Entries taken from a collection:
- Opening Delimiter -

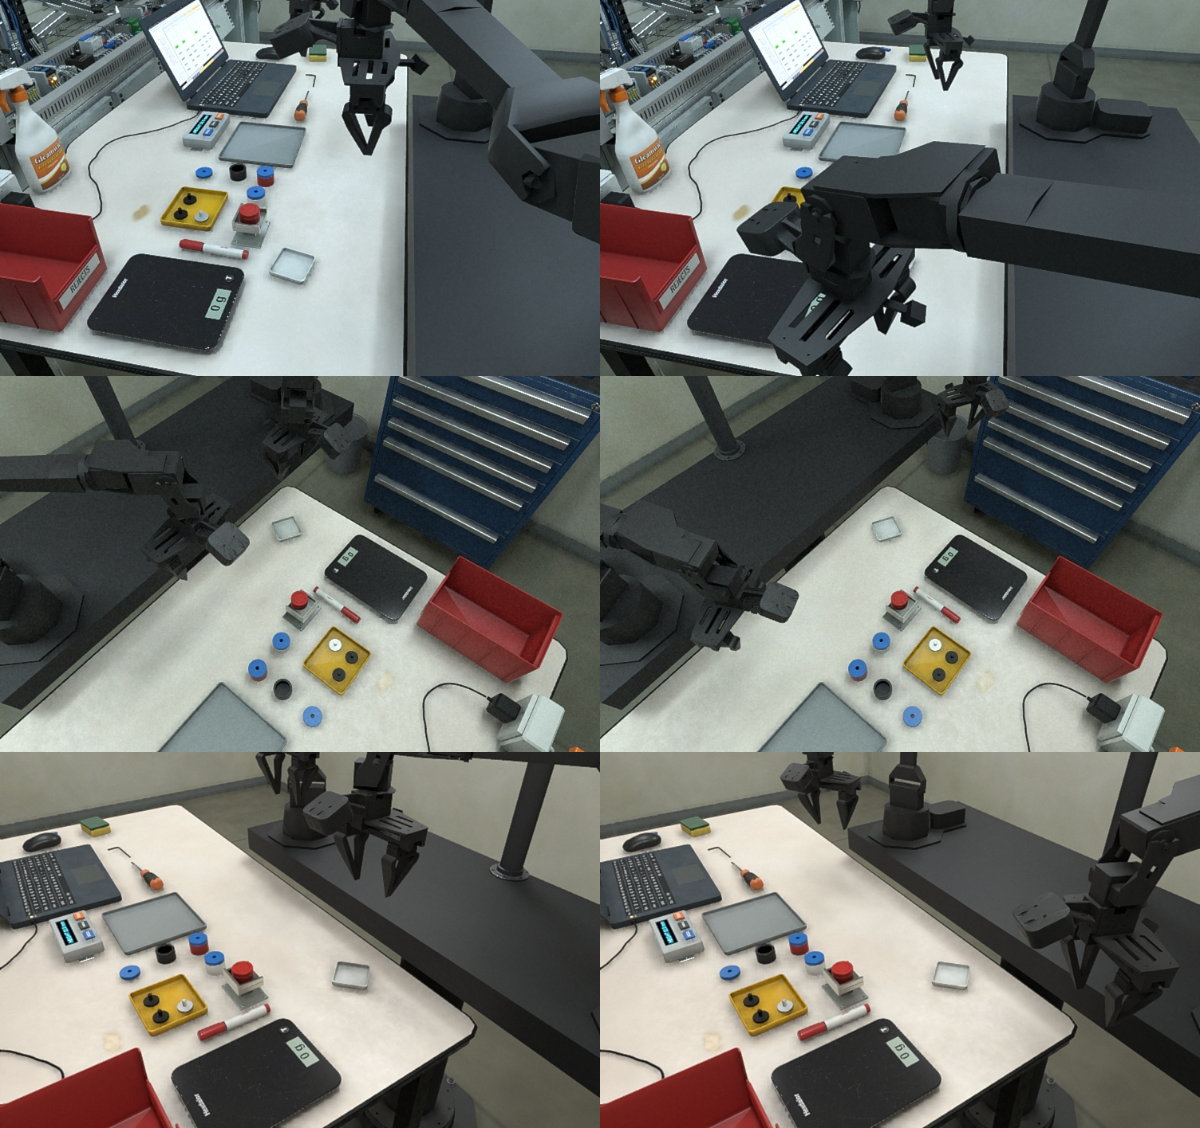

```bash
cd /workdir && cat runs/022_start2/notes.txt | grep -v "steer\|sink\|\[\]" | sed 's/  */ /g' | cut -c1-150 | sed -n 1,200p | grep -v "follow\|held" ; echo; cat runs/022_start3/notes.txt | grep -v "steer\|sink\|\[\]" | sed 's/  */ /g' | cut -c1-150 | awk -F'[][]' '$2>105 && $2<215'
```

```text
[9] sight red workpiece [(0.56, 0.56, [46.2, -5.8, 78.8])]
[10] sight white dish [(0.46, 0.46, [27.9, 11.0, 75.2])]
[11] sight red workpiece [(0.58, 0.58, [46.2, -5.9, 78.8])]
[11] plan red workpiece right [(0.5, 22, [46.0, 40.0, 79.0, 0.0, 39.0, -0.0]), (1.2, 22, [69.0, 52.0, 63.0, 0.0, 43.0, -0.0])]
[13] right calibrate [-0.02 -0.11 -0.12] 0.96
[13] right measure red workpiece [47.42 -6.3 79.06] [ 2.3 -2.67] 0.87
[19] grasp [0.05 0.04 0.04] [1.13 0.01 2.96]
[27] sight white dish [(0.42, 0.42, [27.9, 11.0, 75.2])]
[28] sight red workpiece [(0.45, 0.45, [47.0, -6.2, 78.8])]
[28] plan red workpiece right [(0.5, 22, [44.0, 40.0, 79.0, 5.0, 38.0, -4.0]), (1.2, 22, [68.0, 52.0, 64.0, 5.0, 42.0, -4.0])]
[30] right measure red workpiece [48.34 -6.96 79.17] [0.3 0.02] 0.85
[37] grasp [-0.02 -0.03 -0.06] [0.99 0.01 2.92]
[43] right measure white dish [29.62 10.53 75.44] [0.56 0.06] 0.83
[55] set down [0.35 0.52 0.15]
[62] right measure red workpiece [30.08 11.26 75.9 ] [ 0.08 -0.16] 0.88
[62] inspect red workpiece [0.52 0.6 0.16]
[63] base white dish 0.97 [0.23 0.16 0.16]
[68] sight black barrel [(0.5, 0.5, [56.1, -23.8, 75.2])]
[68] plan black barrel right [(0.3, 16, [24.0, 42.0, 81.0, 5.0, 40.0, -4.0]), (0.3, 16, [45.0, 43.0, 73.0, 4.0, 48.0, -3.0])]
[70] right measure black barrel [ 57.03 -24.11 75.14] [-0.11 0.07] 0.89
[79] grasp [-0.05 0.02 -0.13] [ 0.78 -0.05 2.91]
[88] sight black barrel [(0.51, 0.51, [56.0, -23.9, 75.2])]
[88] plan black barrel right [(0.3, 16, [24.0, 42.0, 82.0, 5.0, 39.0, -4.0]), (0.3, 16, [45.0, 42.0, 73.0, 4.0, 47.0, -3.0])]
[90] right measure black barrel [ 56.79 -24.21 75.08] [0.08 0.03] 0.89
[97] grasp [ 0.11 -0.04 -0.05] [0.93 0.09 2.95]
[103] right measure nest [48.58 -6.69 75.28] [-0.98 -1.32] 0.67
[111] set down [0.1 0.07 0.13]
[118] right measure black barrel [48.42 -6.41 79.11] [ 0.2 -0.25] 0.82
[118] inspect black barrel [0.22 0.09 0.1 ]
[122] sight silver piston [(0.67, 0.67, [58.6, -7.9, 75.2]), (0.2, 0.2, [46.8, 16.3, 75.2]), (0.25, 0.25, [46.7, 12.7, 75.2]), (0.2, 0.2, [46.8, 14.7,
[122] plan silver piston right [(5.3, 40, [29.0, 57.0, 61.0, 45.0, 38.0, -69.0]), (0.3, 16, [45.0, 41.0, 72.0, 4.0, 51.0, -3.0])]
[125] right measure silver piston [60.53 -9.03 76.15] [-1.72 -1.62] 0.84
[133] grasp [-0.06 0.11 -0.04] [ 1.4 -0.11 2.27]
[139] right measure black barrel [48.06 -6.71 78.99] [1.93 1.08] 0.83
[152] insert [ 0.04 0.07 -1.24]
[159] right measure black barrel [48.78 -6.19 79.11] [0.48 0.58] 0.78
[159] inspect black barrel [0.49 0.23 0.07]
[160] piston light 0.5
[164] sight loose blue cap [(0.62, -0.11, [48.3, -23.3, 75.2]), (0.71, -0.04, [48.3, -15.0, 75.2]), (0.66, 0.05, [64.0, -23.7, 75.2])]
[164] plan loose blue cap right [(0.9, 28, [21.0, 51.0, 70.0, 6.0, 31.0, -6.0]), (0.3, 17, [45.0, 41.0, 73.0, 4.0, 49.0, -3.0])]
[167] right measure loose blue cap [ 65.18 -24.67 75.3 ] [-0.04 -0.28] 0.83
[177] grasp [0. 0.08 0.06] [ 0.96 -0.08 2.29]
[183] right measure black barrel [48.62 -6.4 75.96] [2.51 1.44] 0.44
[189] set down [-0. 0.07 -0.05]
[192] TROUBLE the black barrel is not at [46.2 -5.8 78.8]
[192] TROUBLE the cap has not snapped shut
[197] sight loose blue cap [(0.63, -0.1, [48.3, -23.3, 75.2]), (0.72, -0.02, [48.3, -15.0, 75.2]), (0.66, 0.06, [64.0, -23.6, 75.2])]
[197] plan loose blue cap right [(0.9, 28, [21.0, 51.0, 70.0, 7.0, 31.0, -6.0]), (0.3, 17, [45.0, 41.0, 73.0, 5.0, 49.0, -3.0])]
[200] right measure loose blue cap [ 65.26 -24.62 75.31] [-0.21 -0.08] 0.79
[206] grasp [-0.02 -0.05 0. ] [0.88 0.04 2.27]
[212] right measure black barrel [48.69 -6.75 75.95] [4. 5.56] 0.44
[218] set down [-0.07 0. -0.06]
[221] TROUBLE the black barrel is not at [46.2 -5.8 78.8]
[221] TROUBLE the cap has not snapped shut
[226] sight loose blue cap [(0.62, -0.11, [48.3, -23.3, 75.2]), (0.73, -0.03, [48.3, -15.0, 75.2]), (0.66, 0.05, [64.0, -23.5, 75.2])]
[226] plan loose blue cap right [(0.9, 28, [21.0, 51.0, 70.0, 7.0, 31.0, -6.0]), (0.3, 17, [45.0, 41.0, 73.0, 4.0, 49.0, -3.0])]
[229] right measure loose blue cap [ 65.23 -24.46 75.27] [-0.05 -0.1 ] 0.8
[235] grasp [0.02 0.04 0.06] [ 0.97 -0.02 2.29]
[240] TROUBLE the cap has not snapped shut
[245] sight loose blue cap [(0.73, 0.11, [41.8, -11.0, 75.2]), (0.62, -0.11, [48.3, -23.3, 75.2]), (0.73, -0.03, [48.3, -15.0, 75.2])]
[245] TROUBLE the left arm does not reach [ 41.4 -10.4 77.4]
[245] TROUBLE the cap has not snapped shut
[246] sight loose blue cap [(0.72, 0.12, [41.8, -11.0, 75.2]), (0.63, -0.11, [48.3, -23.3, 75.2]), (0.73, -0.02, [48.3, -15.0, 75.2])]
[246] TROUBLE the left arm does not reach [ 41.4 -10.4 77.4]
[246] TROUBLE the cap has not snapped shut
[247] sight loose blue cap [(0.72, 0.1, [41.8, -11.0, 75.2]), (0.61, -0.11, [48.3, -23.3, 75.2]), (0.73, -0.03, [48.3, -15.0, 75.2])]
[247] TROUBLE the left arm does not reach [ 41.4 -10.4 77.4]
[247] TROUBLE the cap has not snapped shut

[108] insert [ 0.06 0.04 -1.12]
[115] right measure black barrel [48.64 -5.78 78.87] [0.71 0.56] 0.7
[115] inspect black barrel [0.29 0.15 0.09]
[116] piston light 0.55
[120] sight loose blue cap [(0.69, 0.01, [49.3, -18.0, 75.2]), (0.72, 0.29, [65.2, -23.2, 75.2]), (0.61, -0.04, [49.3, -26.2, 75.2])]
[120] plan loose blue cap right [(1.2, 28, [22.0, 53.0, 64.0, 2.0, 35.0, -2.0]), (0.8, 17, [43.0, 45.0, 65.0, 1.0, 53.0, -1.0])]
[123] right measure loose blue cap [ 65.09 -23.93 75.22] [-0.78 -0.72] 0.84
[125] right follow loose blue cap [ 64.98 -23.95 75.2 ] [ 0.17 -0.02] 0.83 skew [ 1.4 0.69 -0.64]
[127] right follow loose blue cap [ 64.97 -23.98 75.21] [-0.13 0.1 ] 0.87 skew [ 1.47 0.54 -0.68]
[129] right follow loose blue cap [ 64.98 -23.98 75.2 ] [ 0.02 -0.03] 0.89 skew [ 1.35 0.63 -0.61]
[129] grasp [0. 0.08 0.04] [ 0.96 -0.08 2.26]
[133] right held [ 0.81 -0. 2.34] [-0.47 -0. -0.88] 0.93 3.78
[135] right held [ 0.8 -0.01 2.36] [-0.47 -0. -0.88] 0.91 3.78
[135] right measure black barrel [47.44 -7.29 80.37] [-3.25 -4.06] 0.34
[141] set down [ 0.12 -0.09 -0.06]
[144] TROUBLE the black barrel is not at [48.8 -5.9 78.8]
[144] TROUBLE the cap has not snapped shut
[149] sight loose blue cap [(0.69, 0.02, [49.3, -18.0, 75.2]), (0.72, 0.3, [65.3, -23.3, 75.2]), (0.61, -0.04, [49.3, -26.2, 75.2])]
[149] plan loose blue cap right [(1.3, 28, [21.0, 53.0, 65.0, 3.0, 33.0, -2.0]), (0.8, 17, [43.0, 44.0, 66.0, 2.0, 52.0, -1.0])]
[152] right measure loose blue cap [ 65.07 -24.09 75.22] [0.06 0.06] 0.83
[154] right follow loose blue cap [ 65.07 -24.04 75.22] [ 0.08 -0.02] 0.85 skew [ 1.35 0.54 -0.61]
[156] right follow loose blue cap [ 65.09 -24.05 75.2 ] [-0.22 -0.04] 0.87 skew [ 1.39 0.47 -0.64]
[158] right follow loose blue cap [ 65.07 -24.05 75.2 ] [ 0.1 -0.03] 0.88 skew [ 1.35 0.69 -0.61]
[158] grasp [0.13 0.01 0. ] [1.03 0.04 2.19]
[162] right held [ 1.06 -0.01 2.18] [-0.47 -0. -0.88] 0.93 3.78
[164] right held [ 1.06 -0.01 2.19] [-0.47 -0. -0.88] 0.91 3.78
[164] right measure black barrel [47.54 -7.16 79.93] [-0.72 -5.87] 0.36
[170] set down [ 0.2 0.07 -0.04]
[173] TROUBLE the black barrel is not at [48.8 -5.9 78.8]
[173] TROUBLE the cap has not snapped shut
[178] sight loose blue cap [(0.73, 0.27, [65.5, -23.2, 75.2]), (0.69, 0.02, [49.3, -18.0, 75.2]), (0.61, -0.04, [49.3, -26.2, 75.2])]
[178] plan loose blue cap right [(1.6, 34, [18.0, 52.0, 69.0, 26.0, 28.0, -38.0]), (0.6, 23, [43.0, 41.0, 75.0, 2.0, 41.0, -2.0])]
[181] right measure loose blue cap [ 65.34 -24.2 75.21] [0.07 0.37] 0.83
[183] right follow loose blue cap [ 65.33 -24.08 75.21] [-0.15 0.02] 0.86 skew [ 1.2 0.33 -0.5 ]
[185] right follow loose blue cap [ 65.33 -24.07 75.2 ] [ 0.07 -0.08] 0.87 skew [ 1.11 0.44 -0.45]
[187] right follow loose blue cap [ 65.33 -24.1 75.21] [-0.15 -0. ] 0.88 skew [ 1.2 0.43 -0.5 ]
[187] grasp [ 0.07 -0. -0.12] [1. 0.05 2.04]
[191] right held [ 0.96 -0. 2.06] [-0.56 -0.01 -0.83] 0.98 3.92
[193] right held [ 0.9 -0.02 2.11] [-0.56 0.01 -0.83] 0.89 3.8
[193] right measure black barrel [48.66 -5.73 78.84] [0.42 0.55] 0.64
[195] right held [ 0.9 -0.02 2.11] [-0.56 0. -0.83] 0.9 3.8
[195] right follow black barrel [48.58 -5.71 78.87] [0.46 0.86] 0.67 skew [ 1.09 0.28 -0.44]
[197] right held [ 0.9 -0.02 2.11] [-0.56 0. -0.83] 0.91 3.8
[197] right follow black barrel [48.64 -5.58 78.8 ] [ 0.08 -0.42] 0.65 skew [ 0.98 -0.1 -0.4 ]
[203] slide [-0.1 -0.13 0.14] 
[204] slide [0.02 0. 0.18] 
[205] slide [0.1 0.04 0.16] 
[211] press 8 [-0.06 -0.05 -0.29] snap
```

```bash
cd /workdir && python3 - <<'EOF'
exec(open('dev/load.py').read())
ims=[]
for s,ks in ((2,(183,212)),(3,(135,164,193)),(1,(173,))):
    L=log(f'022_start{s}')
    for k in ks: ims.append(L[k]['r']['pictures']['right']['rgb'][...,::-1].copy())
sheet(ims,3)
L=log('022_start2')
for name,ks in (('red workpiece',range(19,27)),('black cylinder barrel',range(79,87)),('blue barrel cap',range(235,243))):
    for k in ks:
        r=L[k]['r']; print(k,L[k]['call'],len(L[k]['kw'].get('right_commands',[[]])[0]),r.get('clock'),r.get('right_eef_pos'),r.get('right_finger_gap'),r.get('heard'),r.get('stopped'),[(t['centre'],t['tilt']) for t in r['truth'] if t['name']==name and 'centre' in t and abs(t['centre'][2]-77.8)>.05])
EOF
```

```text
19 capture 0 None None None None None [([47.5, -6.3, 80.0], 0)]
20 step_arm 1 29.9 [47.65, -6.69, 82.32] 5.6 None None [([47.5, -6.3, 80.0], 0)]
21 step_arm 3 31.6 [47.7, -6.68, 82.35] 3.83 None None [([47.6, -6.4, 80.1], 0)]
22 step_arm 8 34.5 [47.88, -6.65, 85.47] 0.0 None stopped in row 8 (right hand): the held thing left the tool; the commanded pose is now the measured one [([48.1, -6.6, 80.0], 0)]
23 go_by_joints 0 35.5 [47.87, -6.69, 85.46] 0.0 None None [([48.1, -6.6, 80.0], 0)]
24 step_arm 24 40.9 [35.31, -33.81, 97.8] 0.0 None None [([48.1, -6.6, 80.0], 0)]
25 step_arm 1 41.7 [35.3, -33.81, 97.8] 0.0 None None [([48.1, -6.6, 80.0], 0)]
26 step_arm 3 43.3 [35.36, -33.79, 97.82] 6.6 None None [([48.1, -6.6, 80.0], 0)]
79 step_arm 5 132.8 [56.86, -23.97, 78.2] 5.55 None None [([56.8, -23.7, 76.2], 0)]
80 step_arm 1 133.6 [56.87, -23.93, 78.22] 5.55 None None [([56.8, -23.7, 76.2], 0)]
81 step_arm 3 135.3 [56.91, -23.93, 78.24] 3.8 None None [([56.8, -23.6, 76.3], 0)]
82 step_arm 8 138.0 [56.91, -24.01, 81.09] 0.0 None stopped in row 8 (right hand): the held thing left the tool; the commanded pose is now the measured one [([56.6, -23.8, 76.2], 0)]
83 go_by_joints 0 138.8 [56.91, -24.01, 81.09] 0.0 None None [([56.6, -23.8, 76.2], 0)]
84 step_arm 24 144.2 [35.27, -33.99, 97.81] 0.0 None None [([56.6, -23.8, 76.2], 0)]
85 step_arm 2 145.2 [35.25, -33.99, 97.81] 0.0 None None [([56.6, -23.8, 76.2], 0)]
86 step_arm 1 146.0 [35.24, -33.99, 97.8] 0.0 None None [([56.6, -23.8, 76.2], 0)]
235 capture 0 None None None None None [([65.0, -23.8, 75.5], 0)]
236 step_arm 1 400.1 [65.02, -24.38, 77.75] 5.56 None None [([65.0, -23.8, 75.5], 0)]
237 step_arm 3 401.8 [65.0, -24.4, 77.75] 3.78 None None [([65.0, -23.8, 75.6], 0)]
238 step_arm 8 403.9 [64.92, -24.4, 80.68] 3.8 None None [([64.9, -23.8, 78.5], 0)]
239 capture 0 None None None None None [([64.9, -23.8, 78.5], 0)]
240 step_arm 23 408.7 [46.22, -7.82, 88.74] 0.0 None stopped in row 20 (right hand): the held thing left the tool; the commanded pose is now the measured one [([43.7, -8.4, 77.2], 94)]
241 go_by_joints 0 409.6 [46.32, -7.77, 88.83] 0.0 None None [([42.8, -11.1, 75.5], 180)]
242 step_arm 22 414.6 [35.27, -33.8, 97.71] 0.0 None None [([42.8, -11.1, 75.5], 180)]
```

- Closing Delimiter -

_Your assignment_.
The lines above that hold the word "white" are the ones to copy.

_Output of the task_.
[10] sight white dish [(0.46, 0.46, [27.9, 11.0, 75.2])]
[27] sight white dish [(0.42, 0.42, [27.9, 11.0, 75.2])]
[43] right measure white dish [29.62 10.53 75.44] [0.56 0.06] 0.83
[63] base white dish 0.97 [0.23 0.16 0.16]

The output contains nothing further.